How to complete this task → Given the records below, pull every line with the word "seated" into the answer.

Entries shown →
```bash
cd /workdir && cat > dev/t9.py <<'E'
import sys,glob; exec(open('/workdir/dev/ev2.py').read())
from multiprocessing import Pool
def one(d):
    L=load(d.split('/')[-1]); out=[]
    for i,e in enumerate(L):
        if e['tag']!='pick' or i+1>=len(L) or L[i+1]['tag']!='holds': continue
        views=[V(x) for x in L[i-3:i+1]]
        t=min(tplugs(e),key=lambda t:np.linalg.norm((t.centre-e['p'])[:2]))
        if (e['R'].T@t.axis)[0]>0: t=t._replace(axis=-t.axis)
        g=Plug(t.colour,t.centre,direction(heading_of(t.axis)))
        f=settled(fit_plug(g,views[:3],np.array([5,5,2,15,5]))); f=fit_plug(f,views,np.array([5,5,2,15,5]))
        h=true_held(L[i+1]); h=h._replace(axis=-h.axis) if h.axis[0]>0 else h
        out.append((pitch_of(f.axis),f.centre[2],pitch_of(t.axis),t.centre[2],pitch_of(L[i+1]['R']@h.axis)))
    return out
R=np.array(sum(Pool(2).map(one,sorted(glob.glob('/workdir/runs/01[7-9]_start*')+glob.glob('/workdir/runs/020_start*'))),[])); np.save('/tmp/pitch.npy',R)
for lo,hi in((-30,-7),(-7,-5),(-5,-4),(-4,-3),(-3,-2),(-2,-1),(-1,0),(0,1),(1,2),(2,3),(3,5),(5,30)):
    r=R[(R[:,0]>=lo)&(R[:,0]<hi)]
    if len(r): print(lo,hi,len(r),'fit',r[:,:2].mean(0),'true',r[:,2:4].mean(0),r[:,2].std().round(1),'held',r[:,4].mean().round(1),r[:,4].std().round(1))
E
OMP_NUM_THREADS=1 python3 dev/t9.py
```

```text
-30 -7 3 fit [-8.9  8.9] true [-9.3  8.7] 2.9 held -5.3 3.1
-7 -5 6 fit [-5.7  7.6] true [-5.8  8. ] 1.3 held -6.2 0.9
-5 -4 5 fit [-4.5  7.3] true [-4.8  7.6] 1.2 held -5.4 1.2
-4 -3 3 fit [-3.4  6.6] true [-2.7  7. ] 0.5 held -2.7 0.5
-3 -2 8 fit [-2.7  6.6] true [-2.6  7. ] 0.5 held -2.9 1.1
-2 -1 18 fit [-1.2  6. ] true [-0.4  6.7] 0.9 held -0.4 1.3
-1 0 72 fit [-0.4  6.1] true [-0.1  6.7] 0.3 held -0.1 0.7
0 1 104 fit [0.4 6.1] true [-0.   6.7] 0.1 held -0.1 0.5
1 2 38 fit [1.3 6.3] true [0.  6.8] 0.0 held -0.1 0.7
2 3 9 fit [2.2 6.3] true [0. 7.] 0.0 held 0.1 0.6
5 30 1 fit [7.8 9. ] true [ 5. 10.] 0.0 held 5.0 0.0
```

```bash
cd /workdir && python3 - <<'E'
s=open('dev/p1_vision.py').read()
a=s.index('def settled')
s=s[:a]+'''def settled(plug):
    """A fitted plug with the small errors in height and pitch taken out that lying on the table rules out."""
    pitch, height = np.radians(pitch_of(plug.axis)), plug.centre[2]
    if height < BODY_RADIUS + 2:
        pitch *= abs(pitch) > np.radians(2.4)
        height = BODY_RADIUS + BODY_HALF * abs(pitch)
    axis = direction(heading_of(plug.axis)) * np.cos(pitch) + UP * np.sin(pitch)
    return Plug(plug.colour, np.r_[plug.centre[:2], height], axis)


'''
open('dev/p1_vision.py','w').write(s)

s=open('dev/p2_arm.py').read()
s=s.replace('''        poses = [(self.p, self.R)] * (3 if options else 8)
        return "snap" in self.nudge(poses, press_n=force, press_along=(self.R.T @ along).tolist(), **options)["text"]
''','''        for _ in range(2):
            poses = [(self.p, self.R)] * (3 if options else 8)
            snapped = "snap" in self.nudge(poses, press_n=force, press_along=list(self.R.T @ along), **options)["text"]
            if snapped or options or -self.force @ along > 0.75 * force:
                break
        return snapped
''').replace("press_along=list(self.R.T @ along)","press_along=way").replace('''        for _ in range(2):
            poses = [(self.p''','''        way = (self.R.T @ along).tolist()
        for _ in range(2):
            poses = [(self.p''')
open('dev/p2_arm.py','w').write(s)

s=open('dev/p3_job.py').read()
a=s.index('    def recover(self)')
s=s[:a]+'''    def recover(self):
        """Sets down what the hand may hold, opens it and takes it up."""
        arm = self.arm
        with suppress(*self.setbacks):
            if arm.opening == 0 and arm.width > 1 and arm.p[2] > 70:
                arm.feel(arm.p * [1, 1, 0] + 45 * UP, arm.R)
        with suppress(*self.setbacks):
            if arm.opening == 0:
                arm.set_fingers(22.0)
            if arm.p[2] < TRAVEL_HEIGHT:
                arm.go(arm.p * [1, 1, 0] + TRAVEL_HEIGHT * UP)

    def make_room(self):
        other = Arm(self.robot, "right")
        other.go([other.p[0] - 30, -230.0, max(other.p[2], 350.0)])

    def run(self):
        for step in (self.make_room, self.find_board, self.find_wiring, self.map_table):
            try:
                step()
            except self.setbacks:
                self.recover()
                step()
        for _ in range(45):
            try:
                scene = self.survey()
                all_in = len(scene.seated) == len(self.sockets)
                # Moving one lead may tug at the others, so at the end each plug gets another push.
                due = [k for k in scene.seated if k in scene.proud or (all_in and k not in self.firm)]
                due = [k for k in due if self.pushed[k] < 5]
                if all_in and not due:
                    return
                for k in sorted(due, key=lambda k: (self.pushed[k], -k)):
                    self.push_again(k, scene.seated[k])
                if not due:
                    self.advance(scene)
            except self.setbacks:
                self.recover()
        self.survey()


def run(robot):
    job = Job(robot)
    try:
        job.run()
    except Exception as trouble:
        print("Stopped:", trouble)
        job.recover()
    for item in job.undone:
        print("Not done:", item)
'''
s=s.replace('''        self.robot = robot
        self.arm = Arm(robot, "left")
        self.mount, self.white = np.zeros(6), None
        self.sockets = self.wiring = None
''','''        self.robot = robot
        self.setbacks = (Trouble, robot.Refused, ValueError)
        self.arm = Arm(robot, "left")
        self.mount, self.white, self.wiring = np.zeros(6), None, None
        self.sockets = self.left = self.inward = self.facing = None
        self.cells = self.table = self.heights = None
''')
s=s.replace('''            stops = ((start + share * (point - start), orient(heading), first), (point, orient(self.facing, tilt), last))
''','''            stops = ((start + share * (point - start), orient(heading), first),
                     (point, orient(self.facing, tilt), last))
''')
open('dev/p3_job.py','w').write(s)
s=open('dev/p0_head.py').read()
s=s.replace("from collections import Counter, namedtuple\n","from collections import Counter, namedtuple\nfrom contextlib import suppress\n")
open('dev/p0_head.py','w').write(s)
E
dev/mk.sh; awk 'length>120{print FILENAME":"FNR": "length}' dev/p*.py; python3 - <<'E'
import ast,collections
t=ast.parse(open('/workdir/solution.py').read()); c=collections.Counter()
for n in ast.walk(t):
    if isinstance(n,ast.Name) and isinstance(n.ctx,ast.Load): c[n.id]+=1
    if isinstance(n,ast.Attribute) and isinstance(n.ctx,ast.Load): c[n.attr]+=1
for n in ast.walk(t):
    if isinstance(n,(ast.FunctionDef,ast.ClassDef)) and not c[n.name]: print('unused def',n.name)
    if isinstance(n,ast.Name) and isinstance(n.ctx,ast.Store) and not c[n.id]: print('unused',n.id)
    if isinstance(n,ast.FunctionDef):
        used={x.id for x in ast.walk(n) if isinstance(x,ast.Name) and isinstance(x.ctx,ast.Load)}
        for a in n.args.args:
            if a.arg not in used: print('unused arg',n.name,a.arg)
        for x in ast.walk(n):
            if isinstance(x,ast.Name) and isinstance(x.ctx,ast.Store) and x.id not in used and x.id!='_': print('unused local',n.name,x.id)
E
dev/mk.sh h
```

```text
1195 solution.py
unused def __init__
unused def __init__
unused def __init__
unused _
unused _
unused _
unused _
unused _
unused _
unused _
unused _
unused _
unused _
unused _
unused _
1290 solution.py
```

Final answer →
                all_in = len(scene.seated) == len(self.sockets)
                due = [k for k in scene.seated if k in scene.proud or (all_in and k not in self.firm)]
                    self.push_again(k, scene.seated[k])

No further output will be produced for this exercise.